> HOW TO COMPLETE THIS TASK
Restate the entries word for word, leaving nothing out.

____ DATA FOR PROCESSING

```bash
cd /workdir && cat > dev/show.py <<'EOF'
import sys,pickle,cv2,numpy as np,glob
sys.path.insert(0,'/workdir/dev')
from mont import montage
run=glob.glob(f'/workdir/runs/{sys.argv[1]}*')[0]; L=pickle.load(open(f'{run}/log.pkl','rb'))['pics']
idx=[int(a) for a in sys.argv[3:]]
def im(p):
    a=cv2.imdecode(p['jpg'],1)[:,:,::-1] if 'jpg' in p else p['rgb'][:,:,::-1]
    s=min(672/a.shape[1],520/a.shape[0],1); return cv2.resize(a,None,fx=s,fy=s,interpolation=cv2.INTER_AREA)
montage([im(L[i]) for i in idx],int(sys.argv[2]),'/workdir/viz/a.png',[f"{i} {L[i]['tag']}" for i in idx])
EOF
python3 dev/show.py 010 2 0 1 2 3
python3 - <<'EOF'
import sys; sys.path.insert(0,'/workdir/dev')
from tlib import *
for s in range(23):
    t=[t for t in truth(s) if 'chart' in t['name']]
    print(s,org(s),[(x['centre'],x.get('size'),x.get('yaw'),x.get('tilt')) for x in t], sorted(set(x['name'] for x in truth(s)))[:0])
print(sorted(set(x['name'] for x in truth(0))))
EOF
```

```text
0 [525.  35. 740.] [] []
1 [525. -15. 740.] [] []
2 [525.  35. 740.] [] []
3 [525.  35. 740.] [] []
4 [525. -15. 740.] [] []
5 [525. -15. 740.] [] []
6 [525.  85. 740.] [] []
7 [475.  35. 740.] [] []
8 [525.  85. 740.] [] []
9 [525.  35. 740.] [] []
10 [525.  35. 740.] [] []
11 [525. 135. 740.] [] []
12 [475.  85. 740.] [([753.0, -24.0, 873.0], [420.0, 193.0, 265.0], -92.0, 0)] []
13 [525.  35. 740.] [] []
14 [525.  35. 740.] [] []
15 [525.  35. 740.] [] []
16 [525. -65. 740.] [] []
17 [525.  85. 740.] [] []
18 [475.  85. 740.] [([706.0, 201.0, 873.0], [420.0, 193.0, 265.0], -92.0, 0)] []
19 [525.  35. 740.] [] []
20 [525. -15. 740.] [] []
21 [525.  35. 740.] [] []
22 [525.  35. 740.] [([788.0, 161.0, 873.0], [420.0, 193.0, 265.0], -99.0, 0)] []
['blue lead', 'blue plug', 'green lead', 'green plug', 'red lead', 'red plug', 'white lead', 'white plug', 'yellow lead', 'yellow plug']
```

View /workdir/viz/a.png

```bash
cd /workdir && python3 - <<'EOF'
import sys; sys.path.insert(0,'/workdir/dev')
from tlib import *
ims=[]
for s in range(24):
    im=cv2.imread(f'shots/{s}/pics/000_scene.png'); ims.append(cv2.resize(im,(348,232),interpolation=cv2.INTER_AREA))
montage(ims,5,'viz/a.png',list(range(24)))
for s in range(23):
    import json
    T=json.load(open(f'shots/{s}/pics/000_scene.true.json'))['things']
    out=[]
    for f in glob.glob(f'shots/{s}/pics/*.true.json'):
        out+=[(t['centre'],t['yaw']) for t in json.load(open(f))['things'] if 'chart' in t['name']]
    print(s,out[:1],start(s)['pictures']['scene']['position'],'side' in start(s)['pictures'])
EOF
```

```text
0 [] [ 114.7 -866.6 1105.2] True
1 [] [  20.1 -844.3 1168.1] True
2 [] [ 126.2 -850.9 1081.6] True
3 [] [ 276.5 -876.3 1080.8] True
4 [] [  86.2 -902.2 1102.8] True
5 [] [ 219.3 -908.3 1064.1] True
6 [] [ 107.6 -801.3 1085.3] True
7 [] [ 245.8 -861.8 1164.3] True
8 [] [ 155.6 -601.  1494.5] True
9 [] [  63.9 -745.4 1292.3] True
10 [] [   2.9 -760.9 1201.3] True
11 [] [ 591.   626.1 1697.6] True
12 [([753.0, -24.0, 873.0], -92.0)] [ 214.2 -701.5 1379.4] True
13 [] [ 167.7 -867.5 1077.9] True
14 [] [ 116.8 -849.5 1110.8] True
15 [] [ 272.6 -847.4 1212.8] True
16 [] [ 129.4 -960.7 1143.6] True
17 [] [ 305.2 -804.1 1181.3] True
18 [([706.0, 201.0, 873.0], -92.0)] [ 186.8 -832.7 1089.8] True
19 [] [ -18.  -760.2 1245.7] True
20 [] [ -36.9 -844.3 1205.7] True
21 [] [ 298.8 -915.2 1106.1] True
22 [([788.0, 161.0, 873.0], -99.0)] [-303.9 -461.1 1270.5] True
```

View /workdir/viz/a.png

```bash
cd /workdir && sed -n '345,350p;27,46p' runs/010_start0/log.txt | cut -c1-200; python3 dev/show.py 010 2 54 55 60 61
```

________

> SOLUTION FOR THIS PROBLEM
```bash
cd /workdir && cat > dev/show.py <<'EOF'
import sys,pickle,cv2,numpy as np,glob
sys.path.insert(0,'/workdir/dev')
from mont import montage
run=glob.glob(f'/workdir/runs/{sys.argv[1]}*')[0]; L=pickle.load(open(f'{run}/log.pkl','rb'))['pics']
idx=[int(a) for a in sys.argv[3:]]
def im(p):
    a=cv2.imdecode(p['jpg'],1)[:,:,::-1] if 'jpg' in p else p['rgb'][:,:,::-1]
    s=min(672/a.shape[1],520/a.shape[0],1); return cv2.resize(a,None,fx=s,fy=s,interpolation=cv2.INTER_AREA)
montage([im(L[i]) for i in idx],int(sys.argv[2]),'/workdir/viz/a.png',[f"{i} {L[i]['tag']}" for i in idx])
EOF
python3 dev/show.py 010 2 0 1 2 3
python3 - <<'EOF'
import sys; sys.path.insert(0,'/workdir/dev')
from tlib import *
for s in range(23):
    t=[t for t in truth(s) if 'chart' in t['name']]
    print(s,org(s),[(x['centre'],x.get('size'),x.get('yaw'),x.get('tilt')) for x in t], sorted(set(x['name'] for x in truth(s)))[:0])
print(sorted(set(x['name'] for x in truth(0))))
EOF
```

```text
0 [525.  35. 740.] [] []
1 [525. -15. 740.] [] []
2 [525.  35. 740.] [] []
3 [525.  35. 740.] [] []
4 [525. -15. 740.] [] []
5 [525. -15. 740.] [] []
6 [525.  85. 740.] [] []
7 [475.  35. 740.] [] []
8 [525.  85. 740.] [] []
9 [525.  35. 740.] [] []
10 [525.  35. 740.] [] []
11 [525. 135. 740.] [] []
12 [475.  85. 740.] [([753.0, -24.0, 873.0], [420.0, 193.0, 265.0], -92.0, 0)] []
13 [525.  35. 740.] [] []
14 [525.  35. 740.] [] []
15 [525.  35. 740.] [] []
16 [525. -65. 740.] [] []
17 [525.  85. 740.] [] []
18 [475.  85. 740.] [([706.0, 201.0, 873.0], [420.0, 193.0, 265.0], -92.0, 0)] []
19 [525.  35. 740.] [] []
20 [525. -15. 740.] [] []
21 [525.  35. 740.] [] []
22 [525.  35. 740.] [([788.0, 161.0, 873.0], [420.0, 193.0, 265.0], -99.0, 0)] []
['blue lead', 'blue plug', 'green lead', 'green plug', 'red lead', 'red plug', 'white lead', 'white plug', 'yellow lead', 'yellow plug']
```

View /workdir/viz/a.png

```bash
cd /workdir && python3 - <<'EOF'
import sys; sys.path.insert(0,'/workdir/dev')
from tlib import *
ims=[]
for s in range(24):
    im=cv2.imread(f'shots/{s}/pics/000_scene.png'); ims.append(cv2.resize(im,(348,232),interpolation=cv2.INTER_AREA))
montage(ims,5,'viz/a.png',list(range(24)))
for s in range(23):
    import json
    T=json.load(open(f'shots/{s}/pics/000_scene.true.json'))['things']
    out=[]
    for f in glob.glob(f'shots/{s}/pics/*.true.json'):
        out+=[(t['centre'],t['yaw']) for t in json.load(open(f))['things'] if 'chart' in t['name']]
    print(s,out[:1],start(s)['pictures']['scene']['position'],'side' in start(s)['pictures'])
EOF
```

```text
0 [] [ 114.7 -866.6 1105.2] True
1 [] [  20.1 -844.3 1168.1] True
2 [] [ 126.2 -850.9 1081.6] True
3 [] [ 276.5 -876.3 1080.8] True
4 [] [  86.2 -902.2 1102.8] True
5 [] [ 219.3 -908.3 1064.1] True
6 [] [ 107.6 -801.3 1085.3] True
7 [] [ 245.8 -861.8 1164.3] True
8 [] [ 155.6 -601.  1494.5] True
9 [] [  63.9 -745.4 1292.3] True
10 [] [   2.9 -760.9 1201.3] True
11 [] [ 591.   626.1 1697.6] True
12 [([753.0, -24.0, 873.0], -92.0)] [ 214.2 -701.5 1379.4] True
13 [] [ 167.7 -867.5 1077.9] True
14 [] [ 116.8 -849.5 1110.8] True
15 [] [ 272.6 -847.4 1212.8] True
16 [] [ 129.4 -960.7 1143.6] True
17 [] [ 305.2 -804.1 1181.3] True
18 [([706.0, 201.0, 873.0], -92.0)] [ 186.8 -832.7 1089.8] True
19 [] [ -18.  -760.2 1245.7] True
20 [] [ -36.9 -844.3 1205.7] True
21 [] [ 298.8 -915.2 1106.1] True
22 [([788.0, 161.0, 873.0], -99.0)] [-303.9 -461.1 1270.5] True
```

View /workdir/viz/a.png

```bash
cd /workdir && sed -n '345,350p;27,46p' runs/010_start0/log.txt | cut -c1-200; python3 dev/show.py 010 2 54 55 60 61
```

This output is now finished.